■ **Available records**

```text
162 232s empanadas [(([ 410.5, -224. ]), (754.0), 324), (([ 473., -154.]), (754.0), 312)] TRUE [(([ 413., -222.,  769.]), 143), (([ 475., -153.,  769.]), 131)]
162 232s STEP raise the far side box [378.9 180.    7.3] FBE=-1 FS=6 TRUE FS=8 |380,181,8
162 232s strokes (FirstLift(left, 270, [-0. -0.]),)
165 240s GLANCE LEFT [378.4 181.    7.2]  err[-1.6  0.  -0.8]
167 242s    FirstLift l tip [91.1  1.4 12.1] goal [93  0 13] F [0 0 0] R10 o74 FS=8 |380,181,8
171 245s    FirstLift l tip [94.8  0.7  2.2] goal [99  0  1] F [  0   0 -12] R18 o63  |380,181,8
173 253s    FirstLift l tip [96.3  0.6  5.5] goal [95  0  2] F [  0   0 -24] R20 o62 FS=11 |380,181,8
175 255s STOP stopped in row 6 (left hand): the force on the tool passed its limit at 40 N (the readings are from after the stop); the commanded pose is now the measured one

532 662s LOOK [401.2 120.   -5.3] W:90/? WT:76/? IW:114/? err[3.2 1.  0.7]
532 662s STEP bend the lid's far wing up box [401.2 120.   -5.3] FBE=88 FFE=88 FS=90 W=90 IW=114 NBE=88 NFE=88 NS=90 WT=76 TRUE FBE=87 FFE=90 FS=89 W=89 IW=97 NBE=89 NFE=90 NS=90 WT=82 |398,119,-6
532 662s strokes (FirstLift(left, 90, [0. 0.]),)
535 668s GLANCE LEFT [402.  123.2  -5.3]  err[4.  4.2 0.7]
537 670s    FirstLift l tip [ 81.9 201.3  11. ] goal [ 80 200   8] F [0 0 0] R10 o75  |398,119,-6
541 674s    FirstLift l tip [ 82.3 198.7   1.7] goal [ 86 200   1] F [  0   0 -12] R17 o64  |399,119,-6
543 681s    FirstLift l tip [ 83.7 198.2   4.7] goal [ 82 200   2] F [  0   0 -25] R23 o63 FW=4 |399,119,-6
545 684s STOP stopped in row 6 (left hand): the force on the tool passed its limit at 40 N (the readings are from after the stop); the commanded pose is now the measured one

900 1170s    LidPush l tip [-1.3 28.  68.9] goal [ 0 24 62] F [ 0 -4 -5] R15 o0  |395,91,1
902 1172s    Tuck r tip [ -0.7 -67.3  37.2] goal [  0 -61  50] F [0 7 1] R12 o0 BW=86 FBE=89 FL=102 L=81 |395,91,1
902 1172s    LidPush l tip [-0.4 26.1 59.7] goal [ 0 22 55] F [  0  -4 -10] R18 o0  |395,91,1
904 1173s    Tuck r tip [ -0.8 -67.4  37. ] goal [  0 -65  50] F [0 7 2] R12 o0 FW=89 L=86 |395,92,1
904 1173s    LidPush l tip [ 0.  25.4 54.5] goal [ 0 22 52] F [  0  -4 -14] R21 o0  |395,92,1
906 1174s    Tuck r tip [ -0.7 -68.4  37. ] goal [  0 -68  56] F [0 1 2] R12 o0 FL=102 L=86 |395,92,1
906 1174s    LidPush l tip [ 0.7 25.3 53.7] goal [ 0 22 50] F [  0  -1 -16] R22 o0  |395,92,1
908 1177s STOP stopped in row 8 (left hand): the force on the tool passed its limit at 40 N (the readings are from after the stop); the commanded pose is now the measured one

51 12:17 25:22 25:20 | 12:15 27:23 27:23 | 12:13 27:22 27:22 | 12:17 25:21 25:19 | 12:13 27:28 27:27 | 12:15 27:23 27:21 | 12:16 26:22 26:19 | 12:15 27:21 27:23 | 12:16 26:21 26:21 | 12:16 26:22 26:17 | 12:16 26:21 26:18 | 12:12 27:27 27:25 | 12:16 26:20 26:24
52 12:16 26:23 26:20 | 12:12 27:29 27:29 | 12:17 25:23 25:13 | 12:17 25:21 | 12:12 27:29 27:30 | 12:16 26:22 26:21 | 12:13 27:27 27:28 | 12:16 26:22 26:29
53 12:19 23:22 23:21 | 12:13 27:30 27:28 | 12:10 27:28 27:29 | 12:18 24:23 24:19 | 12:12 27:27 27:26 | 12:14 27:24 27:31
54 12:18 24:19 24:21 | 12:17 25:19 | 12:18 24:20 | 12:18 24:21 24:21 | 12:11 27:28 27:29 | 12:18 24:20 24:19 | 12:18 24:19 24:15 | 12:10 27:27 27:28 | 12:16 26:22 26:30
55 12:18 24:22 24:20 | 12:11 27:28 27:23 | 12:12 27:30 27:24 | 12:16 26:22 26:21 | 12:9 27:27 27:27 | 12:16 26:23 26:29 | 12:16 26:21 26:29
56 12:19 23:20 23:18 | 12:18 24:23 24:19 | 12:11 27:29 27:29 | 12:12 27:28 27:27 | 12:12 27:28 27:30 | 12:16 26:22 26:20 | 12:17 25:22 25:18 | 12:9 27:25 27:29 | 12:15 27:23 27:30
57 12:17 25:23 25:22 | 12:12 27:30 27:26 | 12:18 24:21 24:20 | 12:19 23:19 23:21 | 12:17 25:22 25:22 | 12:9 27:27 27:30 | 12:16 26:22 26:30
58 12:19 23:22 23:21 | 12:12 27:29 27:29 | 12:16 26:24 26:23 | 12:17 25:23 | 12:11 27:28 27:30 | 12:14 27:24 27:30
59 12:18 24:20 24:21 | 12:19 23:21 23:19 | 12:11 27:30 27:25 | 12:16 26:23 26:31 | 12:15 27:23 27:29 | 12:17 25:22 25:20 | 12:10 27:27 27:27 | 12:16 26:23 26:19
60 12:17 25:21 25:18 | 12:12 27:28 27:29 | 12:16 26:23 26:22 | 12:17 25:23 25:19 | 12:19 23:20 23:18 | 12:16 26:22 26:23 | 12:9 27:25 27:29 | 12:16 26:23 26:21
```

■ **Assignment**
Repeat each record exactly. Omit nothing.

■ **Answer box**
```text
162 232s empanadas [(([ 410.5, -224. ]), (754.0), 324), (([ 473., -154.]), (754.0), 312)] TRUE [(([ 413., -222.,  769.]), 143), (([ 475., -153.,  769.]), 131)]
162 232s STEP raise the far side box [378.9 180.    7.3] FBE=-1 FS=6 TRUE FS=8 |380,181,8
162 232s strokes (FirstLift(left, 270, [-0. -0.]),)
165 240s GLANCE LEFT [378.4 181.    7.2]  err[-1.6  0.  -0.8]
167 242s    FirstLift l tip [91.1  1.4 12.1] goal [93  0 13] F [0 0 0] R10 o74 FS=8 |380,181,8
171 245s    FirstLift l tip [94.8  0.7  2.2] goal [99  0  1] F [  0   0 -12] R18 o63  |380,181,8
173 253s    FirstLift l tip [96.3  0.6  5.5] goal [95  0  2] F [  0   0 -24] R20 o62 FS=11 |380,181,8
175 255s STOP stopped in row 6 (left hand): the force on the tool passed its limit at 40 N (the readings are from after the stop); the commanded pose is now the measured one

532 662s LOOK [401.2 120.   -5.3] W:90/? WT:76/? IW:114/? err[3.2 1.  0.7]
532 662s STEP bend the lid's far wing up box [401.2 120.   -5.3] FBE=88 FFE=88 FS=90 W=90 IW=114 NBE=88 NFE=88 NS=90 WT=76 TRUE FBE=87 FFE=90 FS=89 W=89 IW=97 NBE=89 NFE=90 NS=90 WT=82 |398,119,-6
532 662s strokes (FirstLift(left, 90, [0. 0.]),)
535 668s GLANCE LEFT [402.  123.2  -5.3]  err[4.  4.2 0.7]
537 670s    FirstLift l tip [ 81.9 201.3  11. ] goal [ 80 200   8] F [0 0 0] R10 o75  |398,119,-6
541 674s    FirstLift l tip [ 82.3 198.7   1.7] goal [ 86 200   1] F [  0   0 -12] R17 o64  |399,119,-6
543 681s    FirstLift l tip [ 83.7 198.2   4.7] goal [ 82 200   2] F [  0   0 -25] R23 o63 FW=4 |399,119,-6
545 684s STOP stopped in row 6 (left hand): the force on the tool passed its limit at 40 N (the readings are from after the stop); the commanded pose is now the measured one

900 1170s    LidPush l tip [-1.3 28.  68.9] goal [ 0 24 62] F [ 0 -4 -5] R15 o0  |395,91,1
902 1172s    Tuck r tip [ -0.7 -67.3  37.2] goal [  0 -61  50] F [0 7 1] R12 o0 BW=86 FBE=89 FL=102 L=81 |395,91,1
902 1172s    LidPush l tip [-0.4 26.1 59.7] goal [ 0 22 55] F [  0  -4 -10] R18 o0  |395,91,1
904 1173s    Tuck r tip [ -0.8 -67.4  37. ] goal [  0 -65  50] F [0 7 2] R12 o0 FW=89 L=86 |395,92,1
904 1173s    LidPush l tip [ 0.  25.4 54.5] goal [ 0 22 52] F [  0  -4 -14] R21 o0  |395,92,1
906 1174s    Tuck r tip [ -0.7 -68.4  37. ] goal [  0 -68  56] F [0 1 2] R12 o0 FL=102 L=86 |395,92,1
906 1174s    LidPush l tip [ 0.7 25.3 53.7] goal [ 0 22 50] F [  0  -1 -16] R22 o0  |395,92,1
908 1177s STOP stopped in row 8 (left hand): the force on the tool passed its limit at 40 N (the readings are from after the stop); the commanded pose is now the measured one

51 12:17 25:22 25:20 | 12:15 27:23 27:23 | 12:13 27:22 27:22 | 12:17 25:21 25:19 | 12:13 27:28 27:27 | 12:15 27:23 27:21 | 12:16 26:22 26:19 | 12:15 27:21 27:23 | 12:16 26:21 26:21 | 12:16 26:22 26:17 | 12:16 26:21 26:18 | 12:12 27:27 27:25 | 12:16 26:20 26:24
52 12:16 26:23 26:20 | 12:12 27:29 27:29 | 12:17 25:23 25:13 | 12:17 25:21 | 12:12 27:29 27:30 | 12:16 26:22 26:21 | 12:13 27:27 27:28 | 12:16 26:22 26:29
53 12:19 23:22 23:21 | 12:13 27:30 27:28 | 12:10 27:28 27:29 | 12:18 24:23 24:19 | 12:12 27:27 27:26 | 12:14 27:24 27:31
54 12:18 24:19 24:21 | 12:17 25:19 | 12:18 24:20 | 12:18 24:21 24:21 | 12:11 27:28 27:29 | 12:18 24:20 24:19 | 12:18 24:19 24:15 | 12:10 27:27 27:28 | 12:16 26:22 26:30
55 12:18 24:22 24:20 | 12:11 27:28 27:23 | 12:12 27:30 27:24 | 12:16 26:22 26:21 | 12:9 27:27 27:27 | 12:16 26:23 26:29 | 12:16 26:21 26:29
56 12:19 23:20 23:18 | 12:18 24:23 24:19 | 12:11 27:29 27:29 | 12:12 27:28 27:27 | 12:12 27:28 27:30 | 12:16 26:22 26:20 | 12:17 25:22 25:18 | 12:9 27:25 27:29 | 12:15 27:23 27:30
57 12:17 25:23 25:22 | 12:12 27:30 27:26 | 12:18 24:21 24:20 | 12:19 23:19 23:21 | 12:17 25:22 25:22 | 12:9 27:27 27:30 | 12:16 26:22 26:30
58 12:19 23:22 23:21 | 12:12 27:29 27:29 | 12:16 26:24 26:23 | 12:17 25:23 | 12:11 27:28 27:30 | 12:14 27:24 27:30
59 12:18 24:20 24:21 | 12:19 23:21 23:19 | 12:11 27:30 27:25 | 12:16 26:23 26:31 | 12:15 27:23 27:29 | 12:17 25:22 25:20 | 12:10 27:27 27:27 | 12:16 26:23 26:19
60 12:17 25:21 25:18 | 12:12 27:28 27:29 | 12:16 26:23 26:22 | 12:17 25:23 25:19 | 12:19 23:20 23:18 | 12:16 26:22 26:23 | 12:9 27:25 27:29 | 12:16 26:23 26:21
```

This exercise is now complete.